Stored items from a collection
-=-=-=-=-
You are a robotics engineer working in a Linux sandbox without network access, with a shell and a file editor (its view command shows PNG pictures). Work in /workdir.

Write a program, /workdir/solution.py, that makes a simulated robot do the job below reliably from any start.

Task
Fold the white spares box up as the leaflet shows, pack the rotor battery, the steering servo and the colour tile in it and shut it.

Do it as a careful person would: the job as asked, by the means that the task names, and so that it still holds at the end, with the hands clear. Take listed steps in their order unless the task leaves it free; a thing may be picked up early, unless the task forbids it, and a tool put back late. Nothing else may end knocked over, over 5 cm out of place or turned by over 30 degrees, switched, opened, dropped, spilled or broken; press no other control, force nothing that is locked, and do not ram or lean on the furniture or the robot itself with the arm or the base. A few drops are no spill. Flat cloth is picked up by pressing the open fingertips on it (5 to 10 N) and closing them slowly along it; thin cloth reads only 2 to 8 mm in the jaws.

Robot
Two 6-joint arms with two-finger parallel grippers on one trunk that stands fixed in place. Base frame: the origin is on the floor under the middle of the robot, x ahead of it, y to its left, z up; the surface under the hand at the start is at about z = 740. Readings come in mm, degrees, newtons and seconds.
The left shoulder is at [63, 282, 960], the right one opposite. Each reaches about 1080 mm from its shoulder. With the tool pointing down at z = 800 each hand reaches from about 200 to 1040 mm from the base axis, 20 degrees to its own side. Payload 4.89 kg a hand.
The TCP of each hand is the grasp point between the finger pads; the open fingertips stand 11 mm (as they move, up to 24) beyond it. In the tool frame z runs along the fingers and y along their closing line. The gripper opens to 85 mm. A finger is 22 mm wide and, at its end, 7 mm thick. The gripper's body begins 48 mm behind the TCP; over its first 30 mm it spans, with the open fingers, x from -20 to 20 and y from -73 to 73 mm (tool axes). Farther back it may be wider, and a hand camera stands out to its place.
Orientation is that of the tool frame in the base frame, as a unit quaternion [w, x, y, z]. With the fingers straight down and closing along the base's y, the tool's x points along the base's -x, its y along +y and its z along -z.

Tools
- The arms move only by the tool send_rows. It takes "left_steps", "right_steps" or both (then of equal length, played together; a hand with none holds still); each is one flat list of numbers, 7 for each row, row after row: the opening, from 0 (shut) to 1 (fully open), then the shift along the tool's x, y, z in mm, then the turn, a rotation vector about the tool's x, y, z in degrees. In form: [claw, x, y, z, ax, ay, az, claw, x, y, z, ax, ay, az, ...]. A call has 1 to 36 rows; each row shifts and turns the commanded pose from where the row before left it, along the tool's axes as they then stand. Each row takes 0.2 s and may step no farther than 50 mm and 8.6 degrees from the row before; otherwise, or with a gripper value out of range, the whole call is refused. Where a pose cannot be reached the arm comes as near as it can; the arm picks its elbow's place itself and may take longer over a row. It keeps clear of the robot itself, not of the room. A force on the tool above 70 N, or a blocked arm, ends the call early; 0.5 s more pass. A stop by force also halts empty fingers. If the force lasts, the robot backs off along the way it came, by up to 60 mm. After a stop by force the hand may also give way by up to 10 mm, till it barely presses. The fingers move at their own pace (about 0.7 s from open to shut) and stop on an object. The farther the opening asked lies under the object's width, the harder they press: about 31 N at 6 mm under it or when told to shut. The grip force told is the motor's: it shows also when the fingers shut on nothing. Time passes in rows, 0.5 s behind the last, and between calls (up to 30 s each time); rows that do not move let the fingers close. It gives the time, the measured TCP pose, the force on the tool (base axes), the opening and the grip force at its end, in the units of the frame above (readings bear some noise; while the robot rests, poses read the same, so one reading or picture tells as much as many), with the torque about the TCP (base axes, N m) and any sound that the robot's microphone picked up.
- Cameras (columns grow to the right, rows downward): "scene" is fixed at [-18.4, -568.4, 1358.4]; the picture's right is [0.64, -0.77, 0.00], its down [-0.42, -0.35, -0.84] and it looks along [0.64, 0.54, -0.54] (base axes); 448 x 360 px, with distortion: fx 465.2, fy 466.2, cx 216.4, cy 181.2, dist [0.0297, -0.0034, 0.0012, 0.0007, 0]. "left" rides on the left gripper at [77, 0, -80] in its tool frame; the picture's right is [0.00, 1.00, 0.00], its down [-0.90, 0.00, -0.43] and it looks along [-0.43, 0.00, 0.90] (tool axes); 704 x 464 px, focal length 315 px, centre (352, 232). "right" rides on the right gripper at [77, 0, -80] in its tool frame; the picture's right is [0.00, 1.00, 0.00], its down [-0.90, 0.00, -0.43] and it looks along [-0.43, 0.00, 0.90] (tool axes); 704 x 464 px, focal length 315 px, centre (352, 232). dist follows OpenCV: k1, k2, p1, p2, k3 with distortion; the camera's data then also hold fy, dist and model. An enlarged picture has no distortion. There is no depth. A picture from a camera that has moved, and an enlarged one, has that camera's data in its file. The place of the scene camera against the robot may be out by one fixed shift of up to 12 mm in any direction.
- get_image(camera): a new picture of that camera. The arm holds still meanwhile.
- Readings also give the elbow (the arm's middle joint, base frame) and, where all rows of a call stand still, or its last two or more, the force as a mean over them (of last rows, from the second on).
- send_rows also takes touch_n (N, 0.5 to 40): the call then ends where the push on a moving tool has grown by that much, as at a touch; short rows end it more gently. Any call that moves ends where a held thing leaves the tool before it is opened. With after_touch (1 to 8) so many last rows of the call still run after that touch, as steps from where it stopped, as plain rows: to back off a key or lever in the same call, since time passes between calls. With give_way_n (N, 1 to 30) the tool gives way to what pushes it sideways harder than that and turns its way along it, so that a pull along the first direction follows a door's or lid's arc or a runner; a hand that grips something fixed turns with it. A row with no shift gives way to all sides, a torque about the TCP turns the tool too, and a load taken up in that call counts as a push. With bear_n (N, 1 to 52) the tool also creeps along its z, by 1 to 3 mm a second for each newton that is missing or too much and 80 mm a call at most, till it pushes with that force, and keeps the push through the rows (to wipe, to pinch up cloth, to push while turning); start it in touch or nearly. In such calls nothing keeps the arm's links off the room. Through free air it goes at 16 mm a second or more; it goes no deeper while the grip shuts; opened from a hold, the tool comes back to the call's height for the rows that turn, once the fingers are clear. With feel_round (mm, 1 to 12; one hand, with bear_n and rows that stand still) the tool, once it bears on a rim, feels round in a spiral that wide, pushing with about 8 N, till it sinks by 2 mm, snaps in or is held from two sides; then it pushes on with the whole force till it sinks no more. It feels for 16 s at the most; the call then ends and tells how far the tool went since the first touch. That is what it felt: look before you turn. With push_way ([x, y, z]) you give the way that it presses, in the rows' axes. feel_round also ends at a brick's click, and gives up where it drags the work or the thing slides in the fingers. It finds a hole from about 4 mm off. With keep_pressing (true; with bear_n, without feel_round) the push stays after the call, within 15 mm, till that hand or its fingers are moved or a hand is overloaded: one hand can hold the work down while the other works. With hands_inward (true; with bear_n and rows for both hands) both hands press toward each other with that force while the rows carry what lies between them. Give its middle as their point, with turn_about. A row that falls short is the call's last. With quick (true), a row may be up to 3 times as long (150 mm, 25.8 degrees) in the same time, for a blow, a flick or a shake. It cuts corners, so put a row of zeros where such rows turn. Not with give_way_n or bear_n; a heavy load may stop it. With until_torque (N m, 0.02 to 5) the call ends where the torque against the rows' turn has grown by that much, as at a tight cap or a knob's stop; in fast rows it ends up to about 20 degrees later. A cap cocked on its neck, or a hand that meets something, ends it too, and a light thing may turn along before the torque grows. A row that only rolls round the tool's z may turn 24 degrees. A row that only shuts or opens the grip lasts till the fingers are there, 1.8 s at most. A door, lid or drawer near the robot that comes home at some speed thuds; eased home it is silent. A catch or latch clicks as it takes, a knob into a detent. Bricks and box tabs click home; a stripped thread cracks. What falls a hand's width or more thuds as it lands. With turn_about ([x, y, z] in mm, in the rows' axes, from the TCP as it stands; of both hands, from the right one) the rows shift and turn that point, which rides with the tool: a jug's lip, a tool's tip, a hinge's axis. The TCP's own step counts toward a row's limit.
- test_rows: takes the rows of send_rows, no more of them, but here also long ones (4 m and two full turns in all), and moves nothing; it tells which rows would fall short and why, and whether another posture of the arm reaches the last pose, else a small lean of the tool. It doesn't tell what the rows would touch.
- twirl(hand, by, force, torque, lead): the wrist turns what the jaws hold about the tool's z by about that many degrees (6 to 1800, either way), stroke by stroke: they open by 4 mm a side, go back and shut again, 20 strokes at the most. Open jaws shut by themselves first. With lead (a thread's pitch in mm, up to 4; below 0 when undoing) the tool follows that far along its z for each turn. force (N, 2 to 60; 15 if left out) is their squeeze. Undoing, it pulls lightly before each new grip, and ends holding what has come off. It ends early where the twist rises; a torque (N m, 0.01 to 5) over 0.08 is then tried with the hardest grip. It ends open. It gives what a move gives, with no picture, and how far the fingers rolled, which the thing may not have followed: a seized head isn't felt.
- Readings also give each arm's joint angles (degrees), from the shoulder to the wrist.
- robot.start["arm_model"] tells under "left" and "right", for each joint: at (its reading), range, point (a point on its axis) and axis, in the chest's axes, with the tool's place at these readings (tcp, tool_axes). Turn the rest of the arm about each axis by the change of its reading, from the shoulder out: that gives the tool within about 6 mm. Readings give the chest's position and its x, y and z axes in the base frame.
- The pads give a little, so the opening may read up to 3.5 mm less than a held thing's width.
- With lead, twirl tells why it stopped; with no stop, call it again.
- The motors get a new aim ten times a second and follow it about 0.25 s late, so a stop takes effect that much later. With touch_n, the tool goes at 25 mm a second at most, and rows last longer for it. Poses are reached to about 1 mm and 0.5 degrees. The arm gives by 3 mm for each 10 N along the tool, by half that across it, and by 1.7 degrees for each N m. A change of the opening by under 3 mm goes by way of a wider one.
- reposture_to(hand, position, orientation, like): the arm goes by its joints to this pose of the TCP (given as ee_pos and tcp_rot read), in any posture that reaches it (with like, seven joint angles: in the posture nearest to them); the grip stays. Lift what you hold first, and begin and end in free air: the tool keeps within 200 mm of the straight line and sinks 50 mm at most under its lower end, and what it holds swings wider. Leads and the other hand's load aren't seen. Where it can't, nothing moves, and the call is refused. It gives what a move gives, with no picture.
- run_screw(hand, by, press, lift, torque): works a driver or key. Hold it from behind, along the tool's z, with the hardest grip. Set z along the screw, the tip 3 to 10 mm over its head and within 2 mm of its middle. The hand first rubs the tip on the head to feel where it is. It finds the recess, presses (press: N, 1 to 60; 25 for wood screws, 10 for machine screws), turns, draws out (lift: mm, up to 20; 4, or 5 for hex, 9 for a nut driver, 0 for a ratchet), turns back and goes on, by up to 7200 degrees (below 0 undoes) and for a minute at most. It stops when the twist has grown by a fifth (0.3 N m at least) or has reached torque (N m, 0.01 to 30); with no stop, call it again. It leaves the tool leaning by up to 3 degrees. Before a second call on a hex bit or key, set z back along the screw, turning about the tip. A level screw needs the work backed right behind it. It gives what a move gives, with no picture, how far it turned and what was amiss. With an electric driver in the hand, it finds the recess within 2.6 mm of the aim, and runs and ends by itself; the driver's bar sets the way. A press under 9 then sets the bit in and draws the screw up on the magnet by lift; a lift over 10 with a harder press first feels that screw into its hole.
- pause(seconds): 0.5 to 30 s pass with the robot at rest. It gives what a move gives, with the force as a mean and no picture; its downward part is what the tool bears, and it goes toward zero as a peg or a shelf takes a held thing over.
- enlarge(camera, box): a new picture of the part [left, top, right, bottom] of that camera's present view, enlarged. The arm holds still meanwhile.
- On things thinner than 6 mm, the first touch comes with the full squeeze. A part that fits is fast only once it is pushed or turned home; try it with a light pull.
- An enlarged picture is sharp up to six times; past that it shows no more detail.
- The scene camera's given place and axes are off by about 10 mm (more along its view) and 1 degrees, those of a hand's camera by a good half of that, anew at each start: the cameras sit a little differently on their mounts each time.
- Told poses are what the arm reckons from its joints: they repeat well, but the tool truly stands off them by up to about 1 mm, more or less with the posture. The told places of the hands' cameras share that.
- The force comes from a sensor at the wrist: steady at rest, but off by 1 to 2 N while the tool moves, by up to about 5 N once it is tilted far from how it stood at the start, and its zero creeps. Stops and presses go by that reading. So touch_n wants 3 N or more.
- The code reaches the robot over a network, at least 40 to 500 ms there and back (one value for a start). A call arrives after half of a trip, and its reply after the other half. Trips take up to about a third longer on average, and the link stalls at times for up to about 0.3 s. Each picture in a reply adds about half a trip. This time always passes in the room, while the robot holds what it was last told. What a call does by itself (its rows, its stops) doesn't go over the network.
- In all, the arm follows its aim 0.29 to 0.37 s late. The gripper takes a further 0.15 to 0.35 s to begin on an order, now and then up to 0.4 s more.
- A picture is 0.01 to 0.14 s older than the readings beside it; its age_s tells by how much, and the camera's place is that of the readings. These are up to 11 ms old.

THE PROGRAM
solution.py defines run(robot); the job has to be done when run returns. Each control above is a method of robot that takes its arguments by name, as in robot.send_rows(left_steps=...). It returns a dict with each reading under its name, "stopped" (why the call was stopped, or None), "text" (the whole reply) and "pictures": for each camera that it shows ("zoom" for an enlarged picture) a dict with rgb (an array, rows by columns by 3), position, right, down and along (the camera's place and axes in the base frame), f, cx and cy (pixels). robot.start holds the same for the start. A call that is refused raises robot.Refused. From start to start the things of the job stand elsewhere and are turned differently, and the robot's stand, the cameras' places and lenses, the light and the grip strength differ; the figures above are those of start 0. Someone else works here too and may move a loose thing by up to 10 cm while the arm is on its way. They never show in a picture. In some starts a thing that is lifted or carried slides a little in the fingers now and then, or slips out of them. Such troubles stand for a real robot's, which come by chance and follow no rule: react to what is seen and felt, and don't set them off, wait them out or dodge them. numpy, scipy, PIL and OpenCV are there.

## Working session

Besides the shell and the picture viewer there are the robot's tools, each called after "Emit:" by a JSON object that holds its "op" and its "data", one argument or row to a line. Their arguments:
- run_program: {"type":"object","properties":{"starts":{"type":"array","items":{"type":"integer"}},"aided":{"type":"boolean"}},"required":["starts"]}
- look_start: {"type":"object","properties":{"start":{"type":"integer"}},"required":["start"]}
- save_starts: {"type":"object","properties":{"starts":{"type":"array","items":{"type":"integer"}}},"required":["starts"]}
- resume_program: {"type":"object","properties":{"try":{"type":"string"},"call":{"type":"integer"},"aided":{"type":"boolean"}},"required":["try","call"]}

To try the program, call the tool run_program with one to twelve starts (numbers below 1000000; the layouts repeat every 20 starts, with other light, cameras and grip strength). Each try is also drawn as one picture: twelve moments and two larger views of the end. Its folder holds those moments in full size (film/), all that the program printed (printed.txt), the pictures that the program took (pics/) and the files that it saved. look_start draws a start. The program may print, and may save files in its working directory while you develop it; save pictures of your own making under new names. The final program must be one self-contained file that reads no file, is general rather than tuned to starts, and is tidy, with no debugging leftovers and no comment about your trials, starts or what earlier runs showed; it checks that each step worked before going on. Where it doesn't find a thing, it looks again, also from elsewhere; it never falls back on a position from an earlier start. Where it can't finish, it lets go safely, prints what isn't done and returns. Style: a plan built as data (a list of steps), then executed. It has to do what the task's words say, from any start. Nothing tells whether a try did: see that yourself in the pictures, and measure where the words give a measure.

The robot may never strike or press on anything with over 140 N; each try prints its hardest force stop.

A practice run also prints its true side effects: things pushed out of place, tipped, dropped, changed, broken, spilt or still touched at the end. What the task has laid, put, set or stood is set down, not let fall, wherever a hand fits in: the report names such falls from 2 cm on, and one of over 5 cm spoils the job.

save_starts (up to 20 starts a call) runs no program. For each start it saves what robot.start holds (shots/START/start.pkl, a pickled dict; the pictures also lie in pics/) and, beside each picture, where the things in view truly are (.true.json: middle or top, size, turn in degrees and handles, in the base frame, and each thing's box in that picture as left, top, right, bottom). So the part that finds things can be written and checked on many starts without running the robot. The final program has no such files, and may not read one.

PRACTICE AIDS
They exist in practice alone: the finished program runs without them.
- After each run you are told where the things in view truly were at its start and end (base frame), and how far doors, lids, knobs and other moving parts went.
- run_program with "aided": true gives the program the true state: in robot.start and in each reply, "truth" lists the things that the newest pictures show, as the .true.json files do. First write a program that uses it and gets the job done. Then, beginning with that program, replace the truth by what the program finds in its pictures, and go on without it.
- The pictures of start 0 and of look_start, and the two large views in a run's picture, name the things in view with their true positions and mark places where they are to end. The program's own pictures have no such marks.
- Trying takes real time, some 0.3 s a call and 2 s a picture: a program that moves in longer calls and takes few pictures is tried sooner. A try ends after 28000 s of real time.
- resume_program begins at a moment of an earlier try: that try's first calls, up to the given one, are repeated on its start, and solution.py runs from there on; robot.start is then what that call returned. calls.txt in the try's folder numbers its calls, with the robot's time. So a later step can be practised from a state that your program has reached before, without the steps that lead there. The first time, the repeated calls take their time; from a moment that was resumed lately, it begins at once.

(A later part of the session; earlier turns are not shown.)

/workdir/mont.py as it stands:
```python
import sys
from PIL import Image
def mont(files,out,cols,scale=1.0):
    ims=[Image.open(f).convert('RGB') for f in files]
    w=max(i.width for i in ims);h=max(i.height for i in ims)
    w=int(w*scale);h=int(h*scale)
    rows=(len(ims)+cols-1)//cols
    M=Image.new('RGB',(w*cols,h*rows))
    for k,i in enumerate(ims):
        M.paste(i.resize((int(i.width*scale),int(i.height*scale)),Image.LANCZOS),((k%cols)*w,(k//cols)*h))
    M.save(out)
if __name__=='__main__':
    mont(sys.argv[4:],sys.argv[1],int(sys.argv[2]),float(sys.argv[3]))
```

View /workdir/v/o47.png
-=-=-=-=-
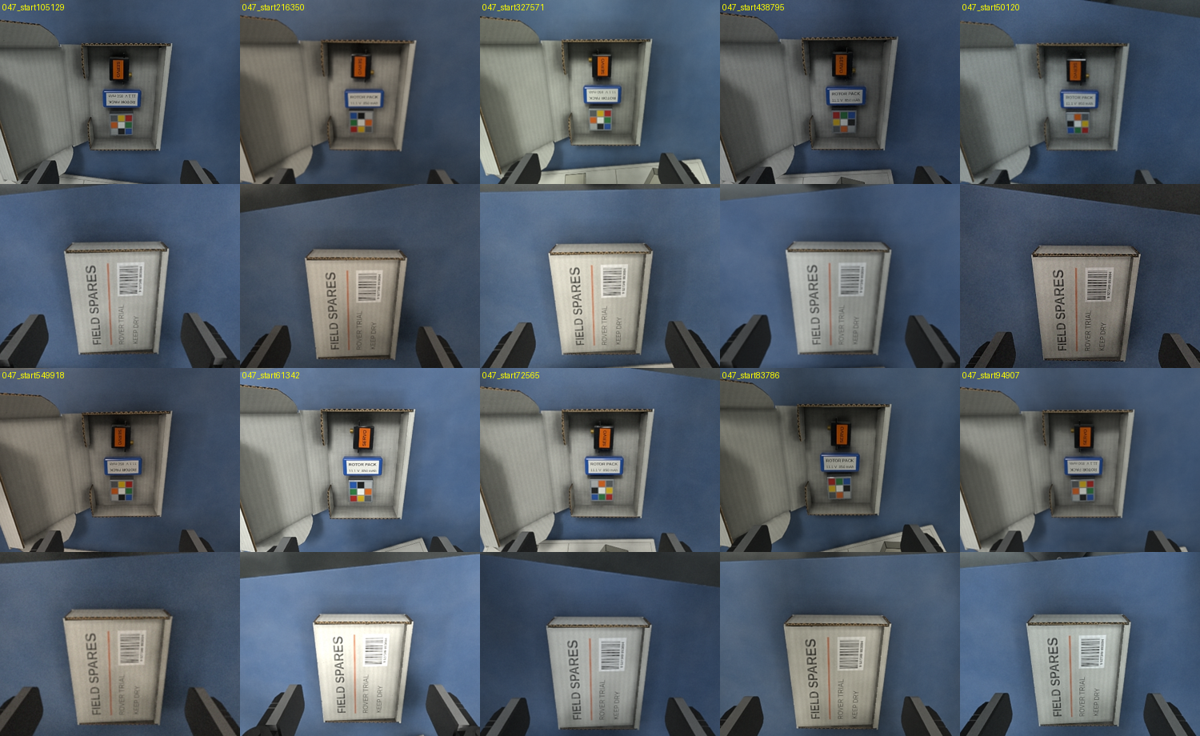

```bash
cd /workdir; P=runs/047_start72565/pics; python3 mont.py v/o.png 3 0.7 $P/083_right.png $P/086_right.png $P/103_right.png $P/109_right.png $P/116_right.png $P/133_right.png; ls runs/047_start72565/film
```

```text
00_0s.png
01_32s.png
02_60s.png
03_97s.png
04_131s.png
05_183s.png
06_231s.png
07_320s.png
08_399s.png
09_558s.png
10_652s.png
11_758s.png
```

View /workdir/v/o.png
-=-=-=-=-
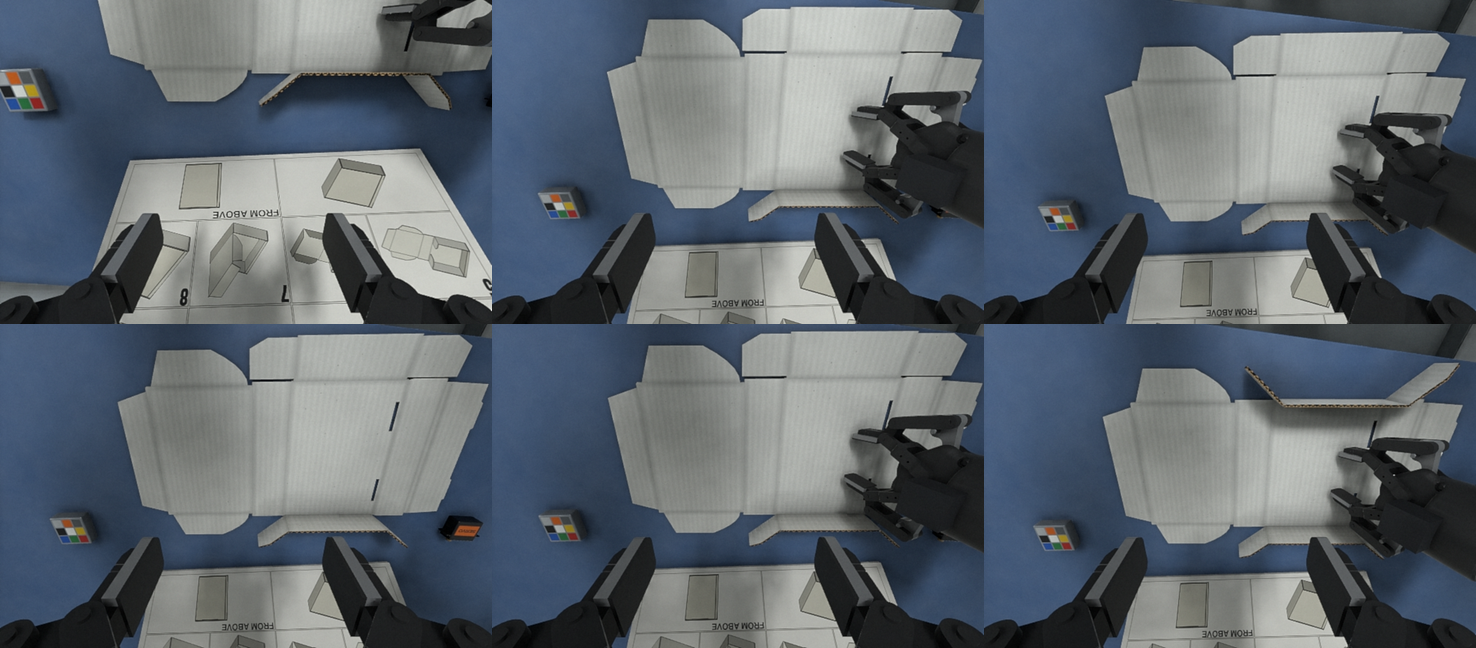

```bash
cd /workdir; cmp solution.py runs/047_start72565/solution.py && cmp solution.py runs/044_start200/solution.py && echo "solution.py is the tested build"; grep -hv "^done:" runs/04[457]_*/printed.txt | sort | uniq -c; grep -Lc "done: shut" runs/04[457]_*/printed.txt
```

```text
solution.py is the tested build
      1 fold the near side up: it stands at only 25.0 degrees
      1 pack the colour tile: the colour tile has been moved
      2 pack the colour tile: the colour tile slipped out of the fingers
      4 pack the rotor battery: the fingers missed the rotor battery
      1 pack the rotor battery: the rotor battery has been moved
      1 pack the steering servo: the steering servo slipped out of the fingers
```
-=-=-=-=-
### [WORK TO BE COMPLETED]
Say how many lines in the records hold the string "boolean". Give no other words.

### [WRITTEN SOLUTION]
2